Over 55s will experience restrictions in available tax reliefs as part of the government’s anti-avoidance tax strategy which will close loopholes created in the pensions reform announced in this year’s Budget.

The Treasury said that the government will restrict tax reliefs on pension contributions for savers over the age of 55 in order to prevent individuals transferring their salaries into pensions and then withdrawing funds to avoid paying income tax and NI.
Under new pension rules, individuals will be free to utilise their pension funds when they wish from the next year. However, regulatory bodies have expressed concerns about the ‘recycling’ of tax-free cash.

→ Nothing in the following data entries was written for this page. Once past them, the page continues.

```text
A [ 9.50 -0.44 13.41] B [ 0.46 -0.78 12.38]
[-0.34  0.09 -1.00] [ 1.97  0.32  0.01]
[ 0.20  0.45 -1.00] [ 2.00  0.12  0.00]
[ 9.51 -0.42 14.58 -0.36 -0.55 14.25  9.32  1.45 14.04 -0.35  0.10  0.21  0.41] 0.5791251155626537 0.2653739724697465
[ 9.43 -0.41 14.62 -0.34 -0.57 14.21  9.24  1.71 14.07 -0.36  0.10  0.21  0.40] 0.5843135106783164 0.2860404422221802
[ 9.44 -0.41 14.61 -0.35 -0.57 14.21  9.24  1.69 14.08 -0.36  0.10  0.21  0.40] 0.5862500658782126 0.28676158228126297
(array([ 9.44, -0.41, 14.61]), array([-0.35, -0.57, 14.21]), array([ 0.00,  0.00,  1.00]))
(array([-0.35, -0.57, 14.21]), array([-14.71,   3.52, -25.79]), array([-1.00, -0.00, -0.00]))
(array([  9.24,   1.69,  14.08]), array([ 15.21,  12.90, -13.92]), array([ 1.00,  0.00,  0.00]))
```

But new anti-avoidance rules will bring in an annual £10,000 cap on future pensions savings once an individual accesses their pension fund under the new reforms. For people who do not access their pension pots, the full £40,000 annual allowance will remain applicable.
Anti-avoidance rules were put into place after the government noticed that pension annuity sales suffered a drop, suggesting that savers were waiting until next year’s reforms are implemented.
David Robbins, senior consultant at Towers Watson, said: “It was always inevitable that the government would do something in the current political environment that would limit people putting money into a pension and then taking it straight out to save tax as a result.”
The government will be ‘closely monitoring’ the effect of the new pension rules and the behaviour of savers to ensure that the new system will be fair and accurately enforced.